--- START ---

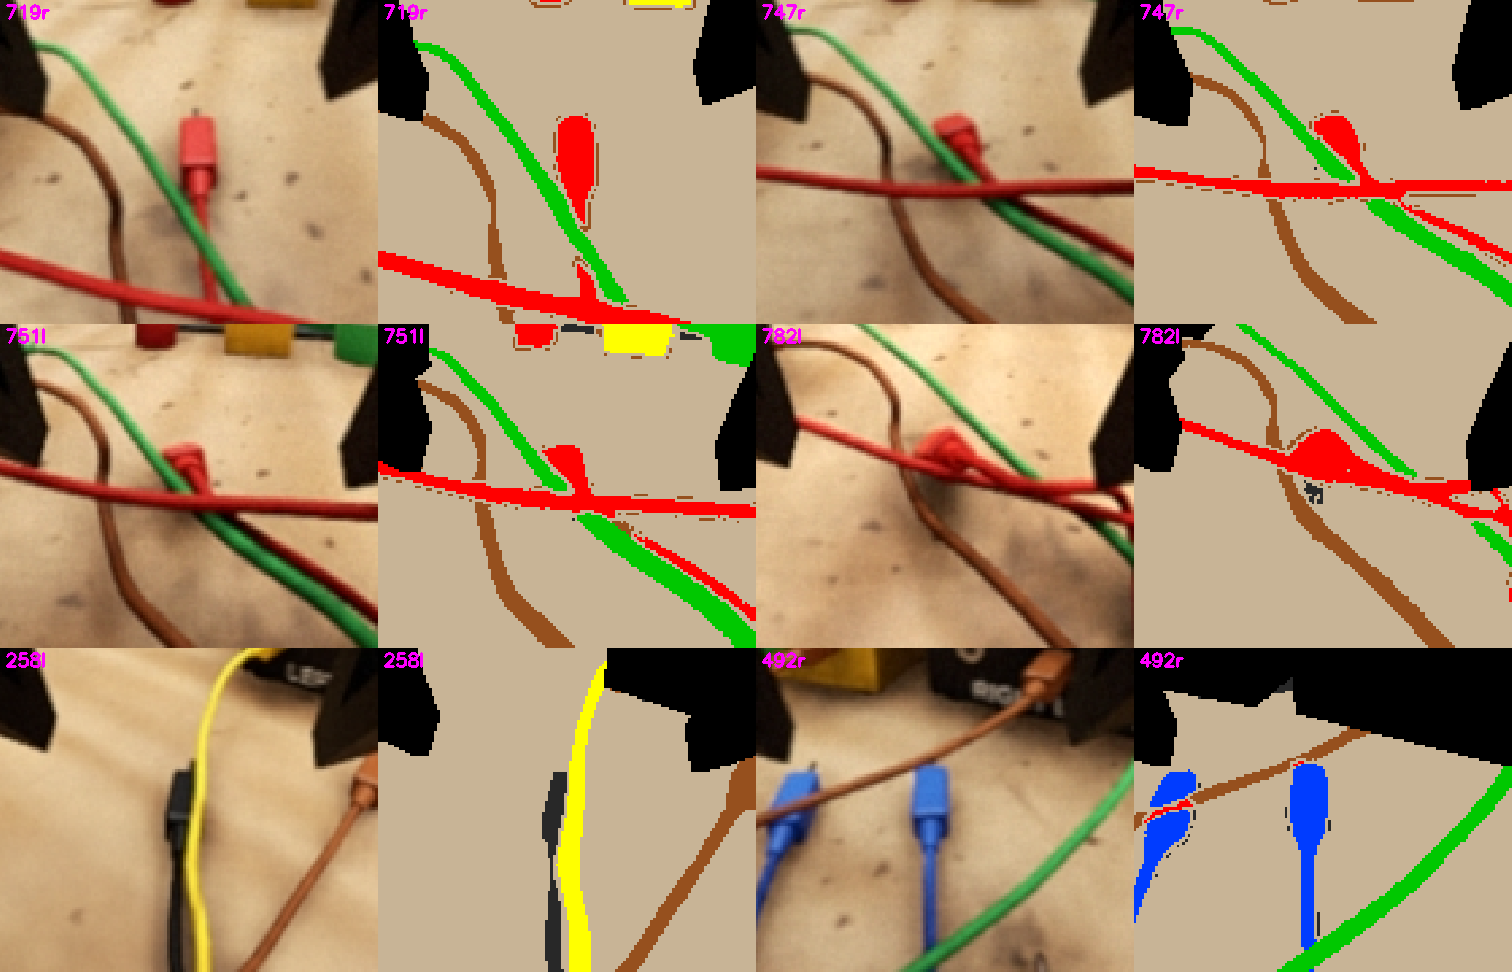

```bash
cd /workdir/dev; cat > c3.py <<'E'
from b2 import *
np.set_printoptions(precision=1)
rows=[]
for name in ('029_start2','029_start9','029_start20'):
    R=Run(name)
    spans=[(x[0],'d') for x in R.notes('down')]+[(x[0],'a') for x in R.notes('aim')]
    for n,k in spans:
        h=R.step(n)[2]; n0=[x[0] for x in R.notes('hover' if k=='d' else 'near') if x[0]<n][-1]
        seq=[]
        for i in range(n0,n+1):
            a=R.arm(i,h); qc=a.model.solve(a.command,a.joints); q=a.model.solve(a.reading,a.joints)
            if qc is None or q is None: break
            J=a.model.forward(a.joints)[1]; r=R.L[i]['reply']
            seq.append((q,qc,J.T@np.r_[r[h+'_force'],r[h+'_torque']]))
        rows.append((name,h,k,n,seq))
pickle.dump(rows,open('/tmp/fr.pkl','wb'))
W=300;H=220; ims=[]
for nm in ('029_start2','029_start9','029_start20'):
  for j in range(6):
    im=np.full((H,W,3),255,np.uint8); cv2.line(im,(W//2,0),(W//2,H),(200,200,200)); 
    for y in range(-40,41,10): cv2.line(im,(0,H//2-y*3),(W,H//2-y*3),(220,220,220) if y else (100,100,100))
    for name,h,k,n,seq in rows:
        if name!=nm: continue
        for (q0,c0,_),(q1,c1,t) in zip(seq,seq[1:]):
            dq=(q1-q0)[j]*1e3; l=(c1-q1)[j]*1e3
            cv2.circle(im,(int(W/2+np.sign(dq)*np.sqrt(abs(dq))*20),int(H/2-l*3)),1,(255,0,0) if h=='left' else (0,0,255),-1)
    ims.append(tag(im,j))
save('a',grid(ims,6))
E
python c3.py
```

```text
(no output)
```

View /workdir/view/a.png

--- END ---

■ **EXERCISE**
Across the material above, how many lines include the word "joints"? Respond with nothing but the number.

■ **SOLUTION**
2